Location: Dayton, OH
19 posts, read 21,007 times
Reputation: 20
Quote:
Originally Posted by Jock Joubert View Post
Interesting comments from a number of people who I may be wrong, but I suspect, never lived in downtown
Dayton. Being a resident of Dayton since 1971 and living never more than six blocks for the center of Downtown was able to observe the decline and rebuilding of downtown Dayton. Since the early 2000’s, Downtown has been rebuilding into a vibrant, active, urban professional environment. With University of Dayton and Sinclair College in town and an active Arts Community. The addition of Riverscape and the Dayton Dragons, Downtown is an active environment. Several times a week, when the Dragons in, 8 to 10,000 people travel downtown to see the Dragons play. With the Oregon District and many great restaurants their is a lot to enjoy. Downtown is slowly coming back but it is hardly dying.
Good to see a voice of reason, historybuff.

I appreciate the ideas put forth by the OP. I do think that the Arcade is a fairly long way off from being able to be occupied by business tenants, but that is something I would love to see happen in my lifetime. Unfortunately the current property tax situation and the amount of renovation needed is costly.

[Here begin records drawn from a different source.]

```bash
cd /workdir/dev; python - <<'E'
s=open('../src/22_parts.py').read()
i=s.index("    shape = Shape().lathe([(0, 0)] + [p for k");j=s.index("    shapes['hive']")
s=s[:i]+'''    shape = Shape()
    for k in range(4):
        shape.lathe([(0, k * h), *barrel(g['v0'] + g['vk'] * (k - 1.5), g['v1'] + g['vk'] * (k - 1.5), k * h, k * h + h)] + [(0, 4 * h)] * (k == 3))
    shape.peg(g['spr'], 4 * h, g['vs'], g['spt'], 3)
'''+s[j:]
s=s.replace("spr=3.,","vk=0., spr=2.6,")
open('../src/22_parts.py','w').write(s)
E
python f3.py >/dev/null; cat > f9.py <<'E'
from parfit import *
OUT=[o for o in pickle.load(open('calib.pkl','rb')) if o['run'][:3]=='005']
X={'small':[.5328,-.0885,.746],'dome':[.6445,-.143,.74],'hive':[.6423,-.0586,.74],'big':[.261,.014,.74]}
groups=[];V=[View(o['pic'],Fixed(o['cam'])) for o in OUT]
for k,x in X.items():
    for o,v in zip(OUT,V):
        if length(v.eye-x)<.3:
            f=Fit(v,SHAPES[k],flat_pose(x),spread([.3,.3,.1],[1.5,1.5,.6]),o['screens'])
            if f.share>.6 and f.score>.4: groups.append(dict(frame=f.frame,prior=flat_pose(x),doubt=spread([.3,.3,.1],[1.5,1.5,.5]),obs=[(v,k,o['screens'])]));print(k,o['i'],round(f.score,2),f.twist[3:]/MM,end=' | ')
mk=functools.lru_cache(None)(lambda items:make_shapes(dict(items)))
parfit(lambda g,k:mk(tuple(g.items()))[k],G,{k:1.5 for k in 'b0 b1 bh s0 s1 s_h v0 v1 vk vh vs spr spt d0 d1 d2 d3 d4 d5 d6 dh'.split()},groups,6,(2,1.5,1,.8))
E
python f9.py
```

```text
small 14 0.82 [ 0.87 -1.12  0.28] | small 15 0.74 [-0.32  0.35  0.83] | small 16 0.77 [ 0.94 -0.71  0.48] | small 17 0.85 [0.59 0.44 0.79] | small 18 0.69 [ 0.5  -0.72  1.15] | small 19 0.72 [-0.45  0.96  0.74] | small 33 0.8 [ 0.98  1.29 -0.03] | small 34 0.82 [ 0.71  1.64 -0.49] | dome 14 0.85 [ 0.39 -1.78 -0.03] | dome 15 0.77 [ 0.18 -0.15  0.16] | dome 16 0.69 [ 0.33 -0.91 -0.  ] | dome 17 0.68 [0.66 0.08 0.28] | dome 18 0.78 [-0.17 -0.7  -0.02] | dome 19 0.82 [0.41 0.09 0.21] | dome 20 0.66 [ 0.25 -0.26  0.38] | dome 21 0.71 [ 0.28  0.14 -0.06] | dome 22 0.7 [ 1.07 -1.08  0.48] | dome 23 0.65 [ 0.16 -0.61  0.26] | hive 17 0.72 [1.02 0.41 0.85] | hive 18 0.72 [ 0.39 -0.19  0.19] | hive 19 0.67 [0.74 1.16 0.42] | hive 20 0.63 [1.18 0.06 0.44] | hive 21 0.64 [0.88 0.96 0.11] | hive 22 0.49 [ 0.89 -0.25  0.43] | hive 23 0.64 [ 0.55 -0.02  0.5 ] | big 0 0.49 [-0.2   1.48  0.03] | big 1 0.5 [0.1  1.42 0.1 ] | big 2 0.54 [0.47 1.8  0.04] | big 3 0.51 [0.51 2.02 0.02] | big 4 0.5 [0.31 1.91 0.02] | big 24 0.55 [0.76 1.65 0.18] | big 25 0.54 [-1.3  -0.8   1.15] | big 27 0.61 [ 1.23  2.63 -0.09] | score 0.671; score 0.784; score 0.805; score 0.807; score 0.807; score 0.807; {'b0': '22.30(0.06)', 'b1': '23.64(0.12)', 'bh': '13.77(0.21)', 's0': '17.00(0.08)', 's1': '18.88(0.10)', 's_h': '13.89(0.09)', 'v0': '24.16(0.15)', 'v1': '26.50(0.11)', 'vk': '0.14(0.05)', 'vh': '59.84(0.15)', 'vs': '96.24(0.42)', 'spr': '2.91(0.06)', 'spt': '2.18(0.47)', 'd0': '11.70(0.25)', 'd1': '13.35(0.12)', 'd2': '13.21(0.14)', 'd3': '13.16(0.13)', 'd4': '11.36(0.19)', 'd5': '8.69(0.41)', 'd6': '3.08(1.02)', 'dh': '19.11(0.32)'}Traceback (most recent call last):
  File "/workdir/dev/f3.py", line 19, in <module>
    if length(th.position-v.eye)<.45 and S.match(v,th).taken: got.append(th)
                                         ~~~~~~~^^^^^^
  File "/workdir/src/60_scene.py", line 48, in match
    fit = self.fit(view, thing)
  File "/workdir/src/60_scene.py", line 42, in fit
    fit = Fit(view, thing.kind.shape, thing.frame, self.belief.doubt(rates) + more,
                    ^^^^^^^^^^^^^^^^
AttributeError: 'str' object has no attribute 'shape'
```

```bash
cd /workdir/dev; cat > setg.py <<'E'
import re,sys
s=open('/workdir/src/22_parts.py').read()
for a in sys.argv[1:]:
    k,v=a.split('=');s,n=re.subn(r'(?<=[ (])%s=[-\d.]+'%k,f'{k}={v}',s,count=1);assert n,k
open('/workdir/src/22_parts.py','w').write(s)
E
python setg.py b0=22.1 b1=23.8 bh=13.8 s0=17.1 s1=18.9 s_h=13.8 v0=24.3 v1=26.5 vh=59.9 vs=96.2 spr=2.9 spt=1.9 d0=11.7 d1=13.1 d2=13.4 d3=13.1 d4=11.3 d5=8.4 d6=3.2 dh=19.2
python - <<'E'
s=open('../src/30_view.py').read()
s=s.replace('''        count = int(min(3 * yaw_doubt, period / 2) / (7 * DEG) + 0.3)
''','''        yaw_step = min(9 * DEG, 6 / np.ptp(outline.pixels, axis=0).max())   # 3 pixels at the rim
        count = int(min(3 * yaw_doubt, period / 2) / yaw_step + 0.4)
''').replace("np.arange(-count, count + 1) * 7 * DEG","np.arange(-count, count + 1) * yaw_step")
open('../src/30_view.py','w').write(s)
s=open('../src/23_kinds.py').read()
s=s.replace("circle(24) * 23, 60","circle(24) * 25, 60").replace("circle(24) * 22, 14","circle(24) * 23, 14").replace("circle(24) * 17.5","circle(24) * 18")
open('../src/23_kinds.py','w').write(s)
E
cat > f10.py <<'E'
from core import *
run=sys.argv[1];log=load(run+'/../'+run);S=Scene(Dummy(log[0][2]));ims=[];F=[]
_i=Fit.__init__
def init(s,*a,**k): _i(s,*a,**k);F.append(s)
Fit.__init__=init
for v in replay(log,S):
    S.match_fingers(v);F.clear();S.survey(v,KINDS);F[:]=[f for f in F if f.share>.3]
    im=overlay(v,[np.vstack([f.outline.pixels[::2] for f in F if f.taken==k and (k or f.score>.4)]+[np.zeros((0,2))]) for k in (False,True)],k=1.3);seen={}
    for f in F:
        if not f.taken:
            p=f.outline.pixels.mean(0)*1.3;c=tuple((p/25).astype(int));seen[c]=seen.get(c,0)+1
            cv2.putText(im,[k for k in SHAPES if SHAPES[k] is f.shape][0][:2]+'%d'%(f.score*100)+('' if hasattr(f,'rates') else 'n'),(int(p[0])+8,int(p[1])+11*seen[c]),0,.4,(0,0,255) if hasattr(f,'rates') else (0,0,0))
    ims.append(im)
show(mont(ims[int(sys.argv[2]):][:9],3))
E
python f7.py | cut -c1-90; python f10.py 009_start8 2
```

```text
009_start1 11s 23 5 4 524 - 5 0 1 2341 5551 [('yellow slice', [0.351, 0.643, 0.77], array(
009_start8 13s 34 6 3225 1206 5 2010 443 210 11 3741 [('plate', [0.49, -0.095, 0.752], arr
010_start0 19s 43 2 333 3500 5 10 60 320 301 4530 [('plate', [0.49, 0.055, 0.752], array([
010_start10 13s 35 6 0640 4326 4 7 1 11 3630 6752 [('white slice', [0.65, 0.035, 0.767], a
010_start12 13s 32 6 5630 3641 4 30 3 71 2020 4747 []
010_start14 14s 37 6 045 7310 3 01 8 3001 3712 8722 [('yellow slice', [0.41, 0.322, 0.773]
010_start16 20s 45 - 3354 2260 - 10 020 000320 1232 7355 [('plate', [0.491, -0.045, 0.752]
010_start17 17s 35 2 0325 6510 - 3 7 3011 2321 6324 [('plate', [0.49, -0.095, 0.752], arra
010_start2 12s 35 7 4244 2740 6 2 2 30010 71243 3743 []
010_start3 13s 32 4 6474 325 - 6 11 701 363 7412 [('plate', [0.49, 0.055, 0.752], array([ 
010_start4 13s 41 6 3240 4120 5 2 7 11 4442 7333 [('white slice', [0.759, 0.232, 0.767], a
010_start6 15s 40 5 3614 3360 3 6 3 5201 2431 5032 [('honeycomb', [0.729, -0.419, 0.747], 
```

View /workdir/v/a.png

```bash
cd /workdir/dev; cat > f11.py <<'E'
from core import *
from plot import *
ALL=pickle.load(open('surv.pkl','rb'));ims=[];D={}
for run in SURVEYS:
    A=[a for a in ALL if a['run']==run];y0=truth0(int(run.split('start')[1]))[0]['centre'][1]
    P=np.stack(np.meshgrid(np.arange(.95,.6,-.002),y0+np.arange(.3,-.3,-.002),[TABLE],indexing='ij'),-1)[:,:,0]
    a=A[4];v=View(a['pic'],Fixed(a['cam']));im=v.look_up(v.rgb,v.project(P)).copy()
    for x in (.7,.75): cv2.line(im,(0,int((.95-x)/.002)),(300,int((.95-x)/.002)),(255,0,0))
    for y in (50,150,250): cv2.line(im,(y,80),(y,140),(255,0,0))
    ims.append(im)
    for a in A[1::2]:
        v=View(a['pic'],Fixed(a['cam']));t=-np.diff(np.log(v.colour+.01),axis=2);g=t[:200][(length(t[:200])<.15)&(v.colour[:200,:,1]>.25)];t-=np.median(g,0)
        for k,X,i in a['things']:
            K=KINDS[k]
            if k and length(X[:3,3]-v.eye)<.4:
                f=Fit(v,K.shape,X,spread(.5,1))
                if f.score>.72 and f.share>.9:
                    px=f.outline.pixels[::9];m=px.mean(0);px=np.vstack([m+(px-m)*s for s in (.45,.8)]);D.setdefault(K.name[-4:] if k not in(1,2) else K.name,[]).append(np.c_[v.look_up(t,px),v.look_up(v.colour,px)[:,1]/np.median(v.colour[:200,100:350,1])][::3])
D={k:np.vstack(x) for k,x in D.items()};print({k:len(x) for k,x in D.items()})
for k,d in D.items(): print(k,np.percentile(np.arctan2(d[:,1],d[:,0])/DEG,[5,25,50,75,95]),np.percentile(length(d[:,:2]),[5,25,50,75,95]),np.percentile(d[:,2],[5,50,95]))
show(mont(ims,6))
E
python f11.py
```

But these things you cited that are happening downtown right now- even though they've been developing as a part of local culture for nearly fifteen years now, I see them as just one component, only a beginning, of all that is possible. There could be many more uses for the existing buildings, and the existing geography, if the city leaders and interested investors in the area have the desire and the means to do so.

But yes, there are many things about downtown to be enjoyed now, that we didn't have even as recently as the 1990s. It has been coming back, fairly reinvented, slowly but surely.